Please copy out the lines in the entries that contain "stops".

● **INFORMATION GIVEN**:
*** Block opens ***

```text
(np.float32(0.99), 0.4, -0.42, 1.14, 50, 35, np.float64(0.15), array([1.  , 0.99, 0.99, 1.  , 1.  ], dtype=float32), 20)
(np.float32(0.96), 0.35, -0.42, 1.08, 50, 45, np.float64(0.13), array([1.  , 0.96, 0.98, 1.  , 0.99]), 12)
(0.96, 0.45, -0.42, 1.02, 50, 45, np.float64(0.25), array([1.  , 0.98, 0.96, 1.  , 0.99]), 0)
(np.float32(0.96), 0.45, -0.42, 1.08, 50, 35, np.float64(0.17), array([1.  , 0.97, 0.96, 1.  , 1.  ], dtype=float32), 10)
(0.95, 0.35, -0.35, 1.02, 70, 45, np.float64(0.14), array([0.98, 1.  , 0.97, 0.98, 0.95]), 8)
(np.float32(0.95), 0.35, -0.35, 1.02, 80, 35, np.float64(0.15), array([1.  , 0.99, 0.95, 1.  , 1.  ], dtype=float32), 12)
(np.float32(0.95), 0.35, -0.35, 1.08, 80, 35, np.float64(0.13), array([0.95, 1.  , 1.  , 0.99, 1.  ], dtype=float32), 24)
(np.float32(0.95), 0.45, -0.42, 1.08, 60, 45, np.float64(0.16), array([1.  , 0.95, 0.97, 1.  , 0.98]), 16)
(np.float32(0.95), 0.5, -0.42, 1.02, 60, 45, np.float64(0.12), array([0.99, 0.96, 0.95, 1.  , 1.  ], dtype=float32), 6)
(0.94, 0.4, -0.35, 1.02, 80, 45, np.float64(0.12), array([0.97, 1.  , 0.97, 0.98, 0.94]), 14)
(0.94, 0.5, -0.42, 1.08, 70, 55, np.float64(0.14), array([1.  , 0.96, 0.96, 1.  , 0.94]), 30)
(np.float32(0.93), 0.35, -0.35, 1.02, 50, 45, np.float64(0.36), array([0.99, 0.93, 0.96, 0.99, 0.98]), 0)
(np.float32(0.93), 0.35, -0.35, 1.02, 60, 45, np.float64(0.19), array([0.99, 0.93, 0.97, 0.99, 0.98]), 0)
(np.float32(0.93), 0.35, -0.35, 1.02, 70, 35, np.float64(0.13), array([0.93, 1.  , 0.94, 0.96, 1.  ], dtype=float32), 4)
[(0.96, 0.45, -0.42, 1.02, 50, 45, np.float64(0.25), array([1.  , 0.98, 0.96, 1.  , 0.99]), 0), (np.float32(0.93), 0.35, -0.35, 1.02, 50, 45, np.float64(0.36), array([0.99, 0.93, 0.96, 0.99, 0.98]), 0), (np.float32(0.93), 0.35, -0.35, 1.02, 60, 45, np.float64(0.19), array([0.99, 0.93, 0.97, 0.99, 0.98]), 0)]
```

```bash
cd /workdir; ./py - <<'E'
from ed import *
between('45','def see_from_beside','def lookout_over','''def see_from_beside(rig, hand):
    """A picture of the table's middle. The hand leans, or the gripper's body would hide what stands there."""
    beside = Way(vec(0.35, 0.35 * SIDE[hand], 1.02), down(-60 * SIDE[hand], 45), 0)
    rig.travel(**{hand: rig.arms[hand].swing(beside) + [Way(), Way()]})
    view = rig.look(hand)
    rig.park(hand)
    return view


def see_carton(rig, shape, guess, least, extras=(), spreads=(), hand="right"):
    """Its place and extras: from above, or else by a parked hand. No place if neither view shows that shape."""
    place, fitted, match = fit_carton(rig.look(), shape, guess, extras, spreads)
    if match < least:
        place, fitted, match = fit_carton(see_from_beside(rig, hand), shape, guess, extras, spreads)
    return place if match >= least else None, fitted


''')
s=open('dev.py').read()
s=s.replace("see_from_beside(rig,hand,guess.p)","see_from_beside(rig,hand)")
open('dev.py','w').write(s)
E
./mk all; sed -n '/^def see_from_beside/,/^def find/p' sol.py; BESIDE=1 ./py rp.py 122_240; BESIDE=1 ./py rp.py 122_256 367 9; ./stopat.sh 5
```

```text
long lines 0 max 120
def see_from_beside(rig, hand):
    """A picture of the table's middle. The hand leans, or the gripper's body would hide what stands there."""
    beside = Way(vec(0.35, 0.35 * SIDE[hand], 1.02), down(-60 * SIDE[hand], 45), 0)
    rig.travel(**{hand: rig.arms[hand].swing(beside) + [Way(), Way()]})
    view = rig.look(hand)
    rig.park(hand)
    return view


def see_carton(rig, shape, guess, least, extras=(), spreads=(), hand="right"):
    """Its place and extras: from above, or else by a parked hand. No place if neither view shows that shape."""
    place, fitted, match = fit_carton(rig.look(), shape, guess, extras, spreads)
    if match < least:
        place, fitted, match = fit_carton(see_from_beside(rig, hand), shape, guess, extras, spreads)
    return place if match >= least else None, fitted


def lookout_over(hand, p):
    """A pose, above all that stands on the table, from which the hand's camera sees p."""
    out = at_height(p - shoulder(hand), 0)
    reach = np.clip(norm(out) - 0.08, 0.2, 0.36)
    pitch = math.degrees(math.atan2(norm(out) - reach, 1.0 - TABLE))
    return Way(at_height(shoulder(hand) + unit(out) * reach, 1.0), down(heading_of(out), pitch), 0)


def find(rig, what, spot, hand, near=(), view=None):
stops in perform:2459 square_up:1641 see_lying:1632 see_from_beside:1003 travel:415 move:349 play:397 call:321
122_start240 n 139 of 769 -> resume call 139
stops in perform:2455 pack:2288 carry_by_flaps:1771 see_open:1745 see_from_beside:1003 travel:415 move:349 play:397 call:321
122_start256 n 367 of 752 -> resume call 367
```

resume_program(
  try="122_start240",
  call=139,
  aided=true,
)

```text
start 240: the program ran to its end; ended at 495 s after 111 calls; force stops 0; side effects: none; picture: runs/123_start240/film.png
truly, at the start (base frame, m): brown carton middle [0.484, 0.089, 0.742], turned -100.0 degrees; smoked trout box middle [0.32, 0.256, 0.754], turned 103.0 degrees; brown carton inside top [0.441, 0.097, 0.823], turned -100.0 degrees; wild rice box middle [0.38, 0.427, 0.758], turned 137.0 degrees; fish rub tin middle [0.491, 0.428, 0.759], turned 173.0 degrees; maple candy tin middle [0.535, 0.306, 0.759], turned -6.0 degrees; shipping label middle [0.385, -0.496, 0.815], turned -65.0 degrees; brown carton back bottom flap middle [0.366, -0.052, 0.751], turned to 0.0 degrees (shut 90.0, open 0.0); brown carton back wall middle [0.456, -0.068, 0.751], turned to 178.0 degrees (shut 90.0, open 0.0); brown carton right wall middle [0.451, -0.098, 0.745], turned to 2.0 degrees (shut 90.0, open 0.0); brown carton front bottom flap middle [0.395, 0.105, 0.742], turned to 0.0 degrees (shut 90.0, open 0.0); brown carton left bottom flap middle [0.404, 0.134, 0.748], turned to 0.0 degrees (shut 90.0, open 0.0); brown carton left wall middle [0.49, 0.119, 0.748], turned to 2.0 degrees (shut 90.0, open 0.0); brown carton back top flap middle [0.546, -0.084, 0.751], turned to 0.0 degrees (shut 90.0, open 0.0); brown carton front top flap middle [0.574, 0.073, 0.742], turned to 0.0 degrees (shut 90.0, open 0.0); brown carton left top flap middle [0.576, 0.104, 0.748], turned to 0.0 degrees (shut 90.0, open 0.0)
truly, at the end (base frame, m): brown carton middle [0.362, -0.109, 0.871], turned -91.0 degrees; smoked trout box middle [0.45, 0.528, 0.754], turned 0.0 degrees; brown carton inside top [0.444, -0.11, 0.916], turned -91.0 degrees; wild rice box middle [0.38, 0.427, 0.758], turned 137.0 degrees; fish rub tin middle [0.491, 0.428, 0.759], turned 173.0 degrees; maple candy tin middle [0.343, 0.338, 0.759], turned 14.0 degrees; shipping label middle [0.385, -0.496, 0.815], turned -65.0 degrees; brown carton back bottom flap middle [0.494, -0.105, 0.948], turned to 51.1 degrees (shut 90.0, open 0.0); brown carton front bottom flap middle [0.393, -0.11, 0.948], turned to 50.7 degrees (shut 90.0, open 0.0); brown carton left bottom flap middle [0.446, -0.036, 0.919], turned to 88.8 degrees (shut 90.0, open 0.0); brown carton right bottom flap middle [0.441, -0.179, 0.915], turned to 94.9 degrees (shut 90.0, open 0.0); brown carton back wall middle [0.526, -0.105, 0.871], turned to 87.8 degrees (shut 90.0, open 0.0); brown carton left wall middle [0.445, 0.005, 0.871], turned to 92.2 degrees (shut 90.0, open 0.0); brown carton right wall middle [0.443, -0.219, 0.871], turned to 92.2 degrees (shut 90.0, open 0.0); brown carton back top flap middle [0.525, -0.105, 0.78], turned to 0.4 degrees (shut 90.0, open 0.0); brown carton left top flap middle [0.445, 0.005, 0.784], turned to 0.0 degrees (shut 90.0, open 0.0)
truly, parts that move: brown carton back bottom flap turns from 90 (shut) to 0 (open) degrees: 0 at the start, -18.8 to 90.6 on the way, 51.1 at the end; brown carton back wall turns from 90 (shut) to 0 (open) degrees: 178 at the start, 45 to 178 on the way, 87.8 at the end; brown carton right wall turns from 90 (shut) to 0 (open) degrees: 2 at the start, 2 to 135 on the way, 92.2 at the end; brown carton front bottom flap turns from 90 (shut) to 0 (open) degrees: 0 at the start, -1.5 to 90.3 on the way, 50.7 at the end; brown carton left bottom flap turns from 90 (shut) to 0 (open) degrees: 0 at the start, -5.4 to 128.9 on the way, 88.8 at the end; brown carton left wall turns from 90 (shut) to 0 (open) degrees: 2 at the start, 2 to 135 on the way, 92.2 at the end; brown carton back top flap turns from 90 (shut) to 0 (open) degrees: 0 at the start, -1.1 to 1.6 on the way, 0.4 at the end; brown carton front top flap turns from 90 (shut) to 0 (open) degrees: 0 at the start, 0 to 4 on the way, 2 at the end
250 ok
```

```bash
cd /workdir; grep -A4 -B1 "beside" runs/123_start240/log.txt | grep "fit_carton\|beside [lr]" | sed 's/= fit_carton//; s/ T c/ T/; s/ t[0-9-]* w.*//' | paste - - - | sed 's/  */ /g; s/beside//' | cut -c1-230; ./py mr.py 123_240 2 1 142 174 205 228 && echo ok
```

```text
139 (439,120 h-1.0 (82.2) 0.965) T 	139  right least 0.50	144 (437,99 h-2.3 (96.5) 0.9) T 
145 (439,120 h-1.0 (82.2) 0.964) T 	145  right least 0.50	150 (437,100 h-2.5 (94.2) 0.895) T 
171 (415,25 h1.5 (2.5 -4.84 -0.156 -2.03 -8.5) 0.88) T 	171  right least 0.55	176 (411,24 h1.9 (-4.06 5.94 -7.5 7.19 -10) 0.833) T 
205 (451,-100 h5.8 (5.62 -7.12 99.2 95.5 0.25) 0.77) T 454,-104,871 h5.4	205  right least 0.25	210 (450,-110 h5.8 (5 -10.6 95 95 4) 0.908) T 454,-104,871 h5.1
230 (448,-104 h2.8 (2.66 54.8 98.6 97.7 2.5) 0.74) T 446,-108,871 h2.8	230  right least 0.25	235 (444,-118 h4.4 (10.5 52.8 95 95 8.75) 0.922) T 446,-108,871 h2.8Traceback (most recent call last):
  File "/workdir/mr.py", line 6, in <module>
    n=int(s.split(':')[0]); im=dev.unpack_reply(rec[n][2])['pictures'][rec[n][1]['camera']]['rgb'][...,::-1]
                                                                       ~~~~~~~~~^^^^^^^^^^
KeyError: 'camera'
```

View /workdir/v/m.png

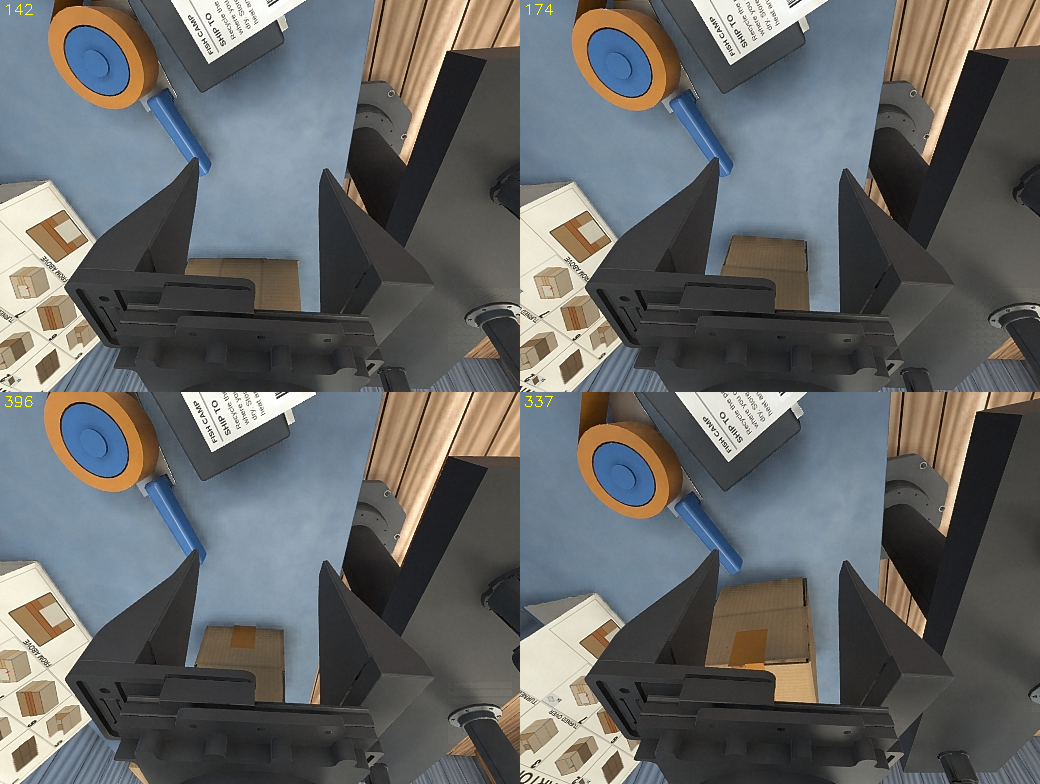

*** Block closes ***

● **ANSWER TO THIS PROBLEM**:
stops in perform:2459 square_up:1641 see_lying:1632 see_from_beside:1003 travel:415 move:349 play:397 call:321
stops in perform:2455 pack:2288 carry_by_flaps:1771 see_open:1745 see_from_beside:1003 travel:415 move:349 play:397 call:321
start 240: the program ran to its end; ended at 495 s after 111 calls; force stops 0; side effects: none; picture: runs/123_start240/film.png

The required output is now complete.